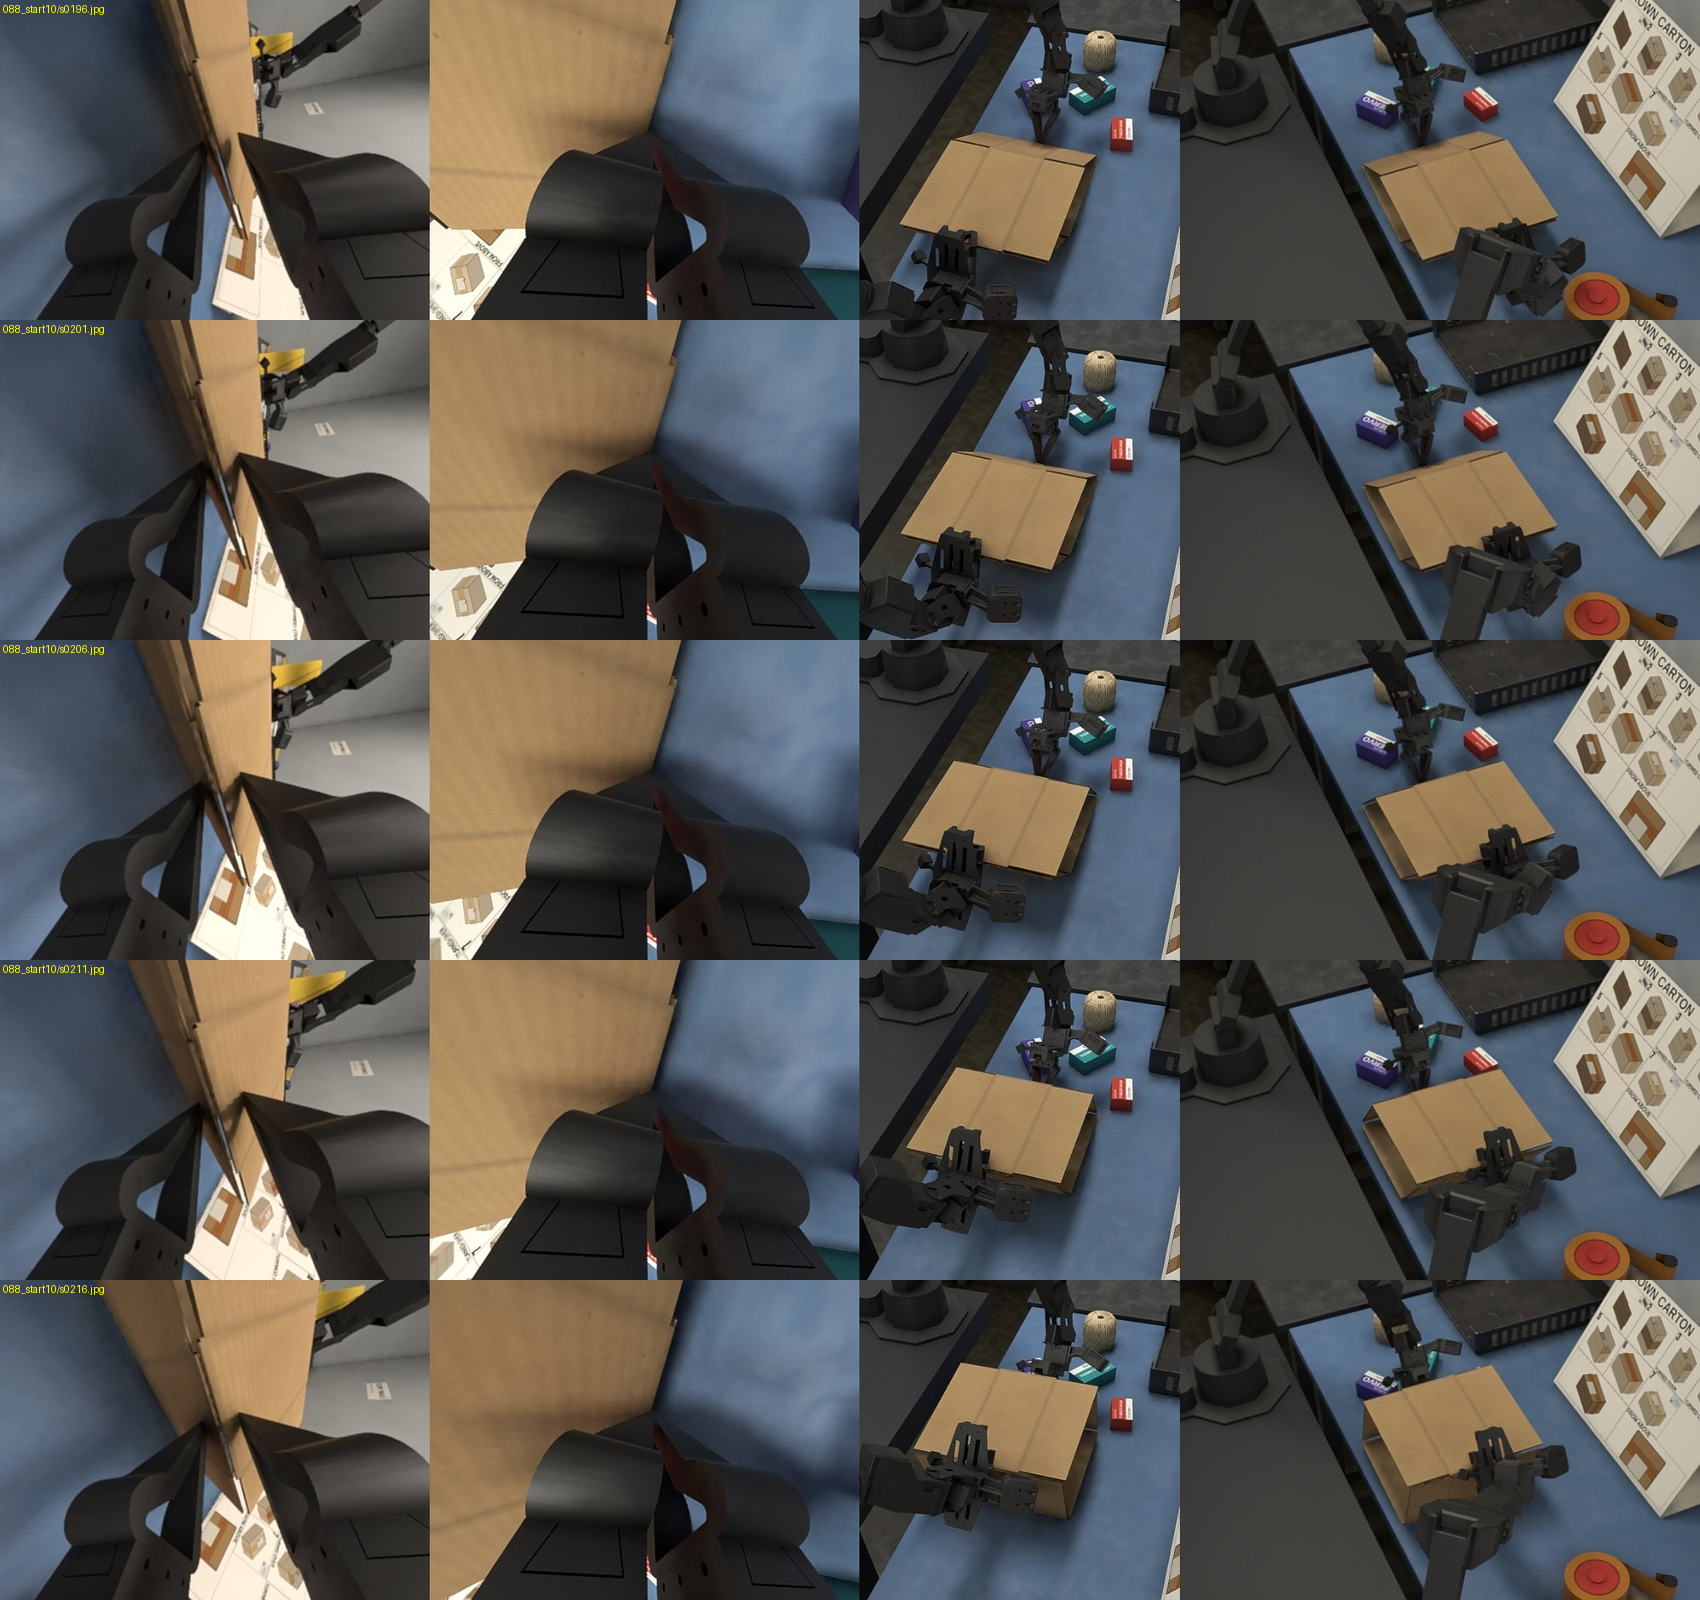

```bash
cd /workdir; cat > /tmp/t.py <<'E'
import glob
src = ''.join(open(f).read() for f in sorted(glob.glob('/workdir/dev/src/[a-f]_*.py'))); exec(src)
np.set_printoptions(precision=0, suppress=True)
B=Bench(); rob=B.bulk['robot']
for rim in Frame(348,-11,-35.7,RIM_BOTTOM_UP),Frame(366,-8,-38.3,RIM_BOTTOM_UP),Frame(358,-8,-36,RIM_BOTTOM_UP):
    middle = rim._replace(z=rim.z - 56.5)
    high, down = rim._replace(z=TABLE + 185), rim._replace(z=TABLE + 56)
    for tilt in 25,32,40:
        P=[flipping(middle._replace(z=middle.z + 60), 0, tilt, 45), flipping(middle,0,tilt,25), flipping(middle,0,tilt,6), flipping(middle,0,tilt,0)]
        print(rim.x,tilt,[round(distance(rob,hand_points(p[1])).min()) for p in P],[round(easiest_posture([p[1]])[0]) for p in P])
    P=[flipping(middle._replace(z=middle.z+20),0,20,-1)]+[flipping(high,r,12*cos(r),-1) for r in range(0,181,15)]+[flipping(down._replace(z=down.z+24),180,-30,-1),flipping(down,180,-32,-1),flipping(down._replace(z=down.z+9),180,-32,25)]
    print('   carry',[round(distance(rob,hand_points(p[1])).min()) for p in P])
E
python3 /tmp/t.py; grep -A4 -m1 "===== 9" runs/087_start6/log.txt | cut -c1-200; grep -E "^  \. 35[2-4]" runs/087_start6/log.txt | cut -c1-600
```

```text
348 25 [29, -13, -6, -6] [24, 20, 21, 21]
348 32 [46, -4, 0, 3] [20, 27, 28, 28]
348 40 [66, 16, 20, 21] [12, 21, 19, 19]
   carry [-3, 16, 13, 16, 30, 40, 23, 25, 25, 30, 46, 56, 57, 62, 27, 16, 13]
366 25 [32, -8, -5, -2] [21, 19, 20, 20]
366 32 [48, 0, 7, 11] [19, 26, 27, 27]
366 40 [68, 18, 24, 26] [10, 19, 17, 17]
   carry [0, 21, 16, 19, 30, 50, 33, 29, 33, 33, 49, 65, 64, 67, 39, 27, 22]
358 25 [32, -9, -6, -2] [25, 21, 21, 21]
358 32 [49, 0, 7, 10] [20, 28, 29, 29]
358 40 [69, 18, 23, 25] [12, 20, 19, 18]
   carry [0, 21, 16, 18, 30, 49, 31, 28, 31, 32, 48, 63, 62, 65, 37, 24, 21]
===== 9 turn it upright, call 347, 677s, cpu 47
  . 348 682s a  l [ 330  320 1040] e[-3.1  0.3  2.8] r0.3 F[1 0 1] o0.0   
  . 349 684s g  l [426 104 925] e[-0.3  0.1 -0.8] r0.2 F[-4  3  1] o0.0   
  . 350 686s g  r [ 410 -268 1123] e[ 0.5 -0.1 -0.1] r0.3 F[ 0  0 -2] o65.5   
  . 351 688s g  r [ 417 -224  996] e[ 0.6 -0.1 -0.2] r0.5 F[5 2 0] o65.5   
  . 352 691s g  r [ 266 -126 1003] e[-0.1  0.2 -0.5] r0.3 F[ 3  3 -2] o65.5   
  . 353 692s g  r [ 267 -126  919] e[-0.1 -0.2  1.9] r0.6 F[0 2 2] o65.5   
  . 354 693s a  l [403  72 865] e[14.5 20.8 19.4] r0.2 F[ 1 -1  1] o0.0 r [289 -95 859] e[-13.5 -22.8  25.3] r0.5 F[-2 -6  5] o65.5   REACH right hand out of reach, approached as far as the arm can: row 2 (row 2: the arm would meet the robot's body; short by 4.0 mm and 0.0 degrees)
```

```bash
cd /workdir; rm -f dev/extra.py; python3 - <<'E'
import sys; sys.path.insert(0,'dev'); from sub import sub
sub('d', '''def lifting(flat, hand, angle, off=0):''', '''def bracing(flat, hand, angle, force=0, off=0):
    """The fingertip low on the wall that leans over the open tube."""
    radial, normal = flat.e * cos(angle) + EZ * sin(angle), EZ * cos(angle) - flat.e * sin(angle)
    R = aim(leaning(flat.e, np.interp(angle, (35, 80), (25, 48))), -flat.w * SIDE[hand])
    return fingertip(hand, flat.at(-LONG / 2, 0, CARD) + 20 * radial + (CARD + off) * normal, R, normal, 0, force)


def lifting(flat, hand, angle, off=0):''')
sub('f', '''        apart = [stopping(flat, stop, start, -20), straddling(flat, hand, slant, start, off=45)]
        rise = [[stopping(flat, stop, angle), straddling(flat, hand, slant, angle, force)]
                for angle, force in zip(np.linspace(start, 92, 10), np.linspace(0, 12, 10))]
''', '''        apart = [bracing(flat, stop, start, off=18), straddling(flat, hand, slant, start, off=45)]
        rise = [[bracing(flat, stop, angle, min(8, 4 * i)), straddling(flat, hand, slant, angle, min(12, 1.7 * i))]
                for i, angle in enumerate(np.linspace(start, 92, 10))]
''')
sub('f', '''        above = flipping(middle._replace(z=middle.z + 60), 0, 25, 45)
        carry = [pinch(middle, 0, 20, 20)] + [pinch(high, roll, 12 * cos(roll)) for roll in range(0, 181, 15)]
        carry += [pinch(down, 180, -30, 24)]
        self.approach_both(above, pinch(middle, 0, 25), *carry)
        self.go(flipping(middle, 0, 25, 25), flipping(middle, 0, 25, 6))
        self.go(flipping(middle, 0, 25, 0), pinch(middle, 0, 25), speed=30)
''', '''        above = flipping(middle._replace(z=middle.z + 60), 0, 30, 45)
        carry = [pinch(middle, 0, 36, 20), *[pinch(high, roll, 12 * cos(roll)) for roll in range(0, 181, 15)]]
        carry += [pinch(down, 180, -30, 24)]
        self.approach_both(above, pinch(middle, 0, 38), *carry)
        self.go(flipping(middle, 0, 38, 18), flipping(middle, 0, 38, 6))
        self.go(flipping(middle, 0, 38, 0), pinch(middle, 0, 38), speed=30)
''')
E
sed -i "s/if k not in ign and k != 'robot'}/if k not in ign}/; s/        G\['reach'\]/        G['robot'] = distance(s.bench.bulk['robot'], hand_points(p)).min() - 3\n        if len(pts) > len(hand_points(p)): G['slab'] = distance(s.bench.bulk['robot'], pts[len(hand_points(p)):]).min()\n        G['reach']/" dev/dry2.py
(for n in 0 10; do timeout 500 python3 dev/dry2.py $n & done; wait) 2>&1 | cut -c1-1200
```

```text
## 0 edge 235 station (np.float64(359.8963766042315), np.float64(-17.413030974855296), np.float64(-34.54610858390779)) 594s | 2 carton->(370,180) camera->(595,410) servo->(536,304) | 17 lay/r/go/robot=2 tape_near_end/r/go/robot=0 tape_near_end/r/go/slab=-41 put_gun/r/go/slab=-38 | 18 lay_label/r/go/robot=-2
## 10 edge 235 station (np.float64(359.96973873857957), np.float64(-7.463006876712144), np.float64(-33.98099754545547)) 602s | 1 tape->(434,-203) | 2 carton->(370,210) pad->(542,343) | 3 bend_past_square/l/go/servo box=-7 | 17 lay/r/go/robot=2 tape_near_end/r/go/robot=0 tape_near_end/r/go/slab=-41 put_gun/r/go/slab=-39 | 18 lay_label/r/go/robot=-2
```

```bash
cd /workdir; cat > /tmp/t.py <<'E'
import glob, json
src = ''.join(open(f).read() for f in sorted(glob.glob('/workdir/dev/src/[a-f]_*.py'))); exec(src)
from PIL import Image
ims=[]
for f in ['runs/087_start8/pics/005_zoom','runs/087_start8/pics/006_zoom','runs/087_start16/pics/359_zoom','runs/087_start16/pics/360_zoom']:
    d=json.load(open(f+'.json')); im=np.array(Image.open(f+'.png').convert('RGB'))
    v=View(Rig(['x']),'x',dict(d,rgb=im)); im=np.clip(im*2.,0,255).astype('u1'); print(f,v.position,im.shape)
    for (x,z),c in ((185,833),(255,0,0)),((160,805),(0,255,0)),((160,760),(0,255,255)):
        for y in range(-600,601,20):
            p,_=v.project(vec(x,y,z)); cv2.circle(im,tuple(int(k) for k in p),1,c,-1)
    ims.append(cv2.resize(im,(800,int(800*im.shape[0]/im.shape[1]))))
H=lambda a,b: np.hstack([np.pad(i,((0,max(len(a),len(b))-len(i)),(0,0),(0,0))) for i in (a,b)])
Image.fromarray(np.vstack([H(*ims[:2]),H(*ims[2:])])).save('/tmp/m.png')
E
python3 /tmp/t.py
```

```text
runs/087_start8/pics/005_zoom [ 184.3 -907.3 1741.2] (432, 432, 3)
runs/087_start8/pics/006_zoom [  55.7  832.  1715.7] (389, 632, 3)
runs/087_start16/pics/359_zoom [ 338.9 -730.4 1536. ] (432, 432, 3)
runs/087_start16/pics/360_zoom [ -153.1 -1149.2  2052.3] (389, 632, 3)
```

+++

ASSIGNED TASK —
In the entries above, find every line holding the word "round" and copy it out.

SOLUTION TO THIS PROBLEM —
        print(rim.x,tilt,[round(distance(rob,hand_points(p[1])).min()) for p in P],[round(easiest_posture([p[1]])[0]) for p in P])
    print('   carry',[round(distance(rob,hand_points(p[1])).min()) for p in P])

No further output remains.